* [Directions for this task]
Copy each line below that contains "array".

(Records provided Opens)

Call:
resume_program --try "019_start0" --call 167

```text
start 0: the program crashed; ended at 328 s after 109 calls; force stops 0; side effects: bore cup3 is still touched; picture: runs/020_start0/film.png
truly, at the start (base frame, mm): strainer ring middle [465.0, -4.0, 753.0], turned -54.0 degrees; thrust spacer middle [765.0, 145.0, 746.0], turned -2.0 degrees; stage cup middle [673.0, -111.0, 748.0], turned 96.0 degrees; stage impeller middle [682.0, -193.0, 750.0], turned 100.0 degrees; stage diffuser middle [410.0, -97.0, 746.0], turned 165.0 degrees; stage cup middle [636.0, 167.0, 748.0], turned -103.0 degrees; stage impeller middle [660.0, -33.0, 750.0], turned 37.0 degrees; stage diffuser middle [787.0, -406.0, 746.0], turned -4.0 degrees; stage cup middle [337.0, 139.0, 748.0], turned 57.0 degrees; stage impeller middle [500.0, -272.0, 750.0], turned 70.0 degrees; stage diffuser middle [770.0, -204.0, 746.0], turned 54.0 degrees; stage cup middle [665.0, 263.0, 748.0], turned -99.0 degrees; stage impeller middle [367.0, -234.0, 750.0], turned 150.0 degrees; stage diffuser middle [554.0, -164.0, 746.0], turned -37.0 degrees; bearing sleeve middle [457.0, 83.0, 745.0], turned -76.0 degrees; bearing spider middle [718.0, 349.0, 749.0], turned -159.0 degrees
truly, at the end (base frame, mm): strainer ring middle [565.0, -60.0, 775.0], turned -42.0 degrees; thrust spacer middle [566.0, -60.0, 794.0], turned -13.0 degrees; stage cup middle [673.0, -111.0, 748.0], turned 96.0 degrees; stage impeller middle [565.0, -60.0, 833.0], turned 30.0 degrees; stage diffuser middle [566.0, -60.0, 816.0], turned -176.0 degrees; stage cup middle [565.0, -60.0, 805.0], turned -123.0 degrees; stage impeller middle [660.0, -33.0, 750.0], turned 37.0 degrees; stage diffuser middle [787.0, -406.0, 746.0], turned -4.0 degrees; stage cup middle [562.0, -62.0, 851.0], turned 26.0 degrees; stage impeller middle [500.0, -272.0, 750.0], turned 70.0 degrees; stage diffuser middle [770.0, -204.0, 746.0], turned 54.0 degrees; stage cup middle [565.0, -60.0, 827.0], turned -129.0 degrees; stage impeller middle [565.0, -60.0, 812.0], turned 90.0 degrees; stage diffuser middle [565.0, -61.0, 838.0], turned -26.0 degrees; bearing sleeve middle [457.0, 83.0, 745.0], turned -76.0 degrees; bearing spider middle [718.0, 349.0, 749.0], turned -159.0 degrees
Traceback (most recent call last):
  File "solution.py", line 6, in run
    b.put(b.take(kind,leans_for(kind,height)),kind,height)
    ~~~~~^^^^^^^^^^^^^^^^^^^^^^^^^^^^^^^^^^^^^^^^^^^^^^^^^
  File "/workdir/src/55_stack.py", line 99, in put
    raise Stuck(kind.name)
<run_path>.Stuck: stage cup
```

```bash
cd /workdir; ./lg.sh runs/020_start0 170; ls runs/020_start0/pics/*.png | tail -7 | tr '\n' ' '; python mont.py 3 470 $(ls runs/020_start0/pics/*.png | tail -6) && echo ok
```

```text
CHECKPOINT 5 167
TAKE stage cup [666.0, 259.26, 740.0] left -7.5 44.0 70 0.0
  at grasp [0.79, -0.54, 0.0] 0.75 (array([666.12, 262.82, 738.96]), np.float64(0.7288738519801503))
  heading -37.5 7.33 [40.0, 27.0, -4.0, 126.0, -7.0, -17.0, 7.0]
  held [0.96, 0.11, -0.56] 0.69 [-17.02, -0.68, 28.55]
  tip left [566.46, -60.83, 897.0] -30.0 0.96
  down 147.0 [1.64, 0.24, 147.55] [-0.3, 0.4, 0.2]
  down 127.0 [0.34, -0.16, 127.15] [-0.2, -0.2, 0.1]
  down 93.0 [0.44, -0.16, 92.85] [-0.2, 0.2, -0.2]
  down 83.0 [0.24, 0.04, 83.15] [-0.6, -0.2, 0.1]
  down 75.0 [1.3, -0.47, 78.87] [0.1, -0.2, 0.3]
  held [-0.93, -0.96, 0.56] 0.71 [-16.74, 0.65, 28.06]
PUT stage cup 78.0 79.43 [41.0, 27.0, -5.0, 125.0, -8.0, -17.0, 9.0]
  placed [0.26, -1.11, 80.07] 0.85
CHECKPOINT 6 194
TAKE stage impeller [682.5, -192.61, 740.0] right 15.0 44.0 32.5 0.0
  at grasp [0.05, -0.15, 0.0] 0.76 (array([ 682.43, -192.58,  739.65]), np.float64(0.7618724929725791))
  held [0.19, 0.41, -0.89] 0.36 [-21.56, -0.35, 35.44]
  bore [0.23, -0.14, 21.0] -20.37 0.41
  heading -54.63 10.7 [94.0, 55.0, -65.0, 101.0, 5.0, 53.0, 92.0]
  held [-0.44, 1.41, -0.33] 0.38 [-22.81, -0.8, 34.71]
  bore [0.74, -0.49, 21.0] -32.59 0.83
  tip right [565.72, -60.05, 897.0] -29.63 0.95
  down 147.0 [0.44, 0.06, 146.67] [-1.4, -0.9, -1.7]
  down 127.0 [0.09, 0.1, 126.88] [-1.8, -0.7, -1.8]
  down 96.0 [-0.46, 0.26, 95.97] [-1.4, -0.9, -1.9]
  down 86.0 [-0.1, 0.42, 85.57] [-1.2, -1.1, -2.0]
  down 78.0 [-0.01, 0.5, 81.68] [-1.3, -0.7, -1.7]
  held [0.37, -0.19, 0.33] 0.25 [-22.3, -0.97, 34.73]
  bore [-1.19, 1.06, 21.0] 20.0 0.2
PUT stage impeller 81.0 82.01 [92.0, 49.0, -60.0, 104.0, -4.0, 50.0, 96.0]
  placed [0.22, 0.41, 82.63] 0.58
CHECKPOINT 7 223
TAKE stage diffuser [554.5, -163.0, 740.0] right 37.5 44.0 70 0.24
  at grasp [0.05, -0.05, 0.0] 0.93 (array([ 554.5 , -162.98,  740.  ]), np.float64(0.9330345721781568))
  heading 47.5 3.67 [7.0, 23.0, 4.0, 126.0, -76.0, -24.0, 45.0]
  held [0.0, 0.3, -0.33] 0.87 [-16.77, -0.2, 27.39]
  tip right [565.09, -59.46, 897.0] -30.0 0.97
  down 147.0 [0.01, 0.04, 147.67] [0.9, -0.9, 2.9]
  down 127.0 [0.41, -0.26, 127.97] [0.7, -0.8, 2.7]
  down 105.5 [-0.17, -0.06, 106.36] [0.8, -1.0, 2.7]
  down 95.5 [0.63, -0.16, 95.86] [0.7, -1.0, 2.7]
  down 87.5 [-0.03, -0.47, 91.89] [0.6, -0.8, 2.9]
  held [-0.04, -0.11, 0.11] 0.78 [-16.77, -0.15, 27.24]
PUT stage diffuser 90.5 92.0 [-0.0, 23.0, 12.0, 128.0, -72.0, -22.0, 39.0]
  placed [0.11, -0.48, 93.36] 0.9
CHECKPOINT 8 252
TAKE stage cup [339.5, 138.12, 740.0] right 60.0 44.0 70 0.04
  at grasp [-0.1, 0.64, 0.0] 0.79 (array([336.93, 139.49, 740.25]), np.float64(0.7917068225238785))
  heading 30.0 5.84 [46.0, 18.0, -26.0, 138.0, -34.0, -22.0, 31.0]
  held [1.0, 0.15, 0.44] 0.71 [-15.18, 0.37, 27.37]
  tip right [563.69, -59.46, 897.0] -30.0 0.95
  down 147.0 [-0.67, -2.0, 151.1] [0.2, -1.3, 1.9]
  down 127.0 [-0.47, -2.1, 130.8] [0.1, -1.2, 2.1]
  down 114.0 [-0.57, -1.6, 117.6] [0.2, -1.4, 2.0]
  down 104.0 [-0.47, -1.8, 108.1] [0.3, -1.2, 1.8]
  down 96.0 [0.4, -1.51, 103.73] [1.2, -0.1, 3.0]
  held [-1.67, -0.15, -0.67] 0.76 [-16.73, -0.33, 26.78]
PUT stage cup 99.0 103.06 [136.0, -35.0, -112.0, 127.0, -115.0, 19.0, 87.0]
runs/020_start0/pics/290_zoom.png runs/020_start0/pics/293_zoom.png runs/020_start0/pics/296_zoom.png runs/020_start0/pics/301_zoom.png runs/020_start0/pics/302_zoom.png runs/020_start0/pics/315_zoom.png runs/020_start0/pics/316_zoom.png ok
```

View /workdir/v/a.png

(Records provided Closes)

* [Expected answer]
  at grasp [0.79, -0.54, 0.0] 0.75 (array([666.12, 262.82, 738.96]), np.float64(0.7288738519801503))
  at grasp [0.05, -0.15, 0.0] 0.76 (array([ 682.43, -192.58,  739.65]), np.float64(0.7618724929725791))
  at grasp [0.05, -0.05, 0.0] 0.93 (array([ 554.5 , -162.98,  740.  ]), np.float64(0.9330345721781568))
  at grasp [-0.1, 0.64, 0.0] 0.79 (array([336.93, 139.49, 740.25]), np.float64(0.7917068225238785))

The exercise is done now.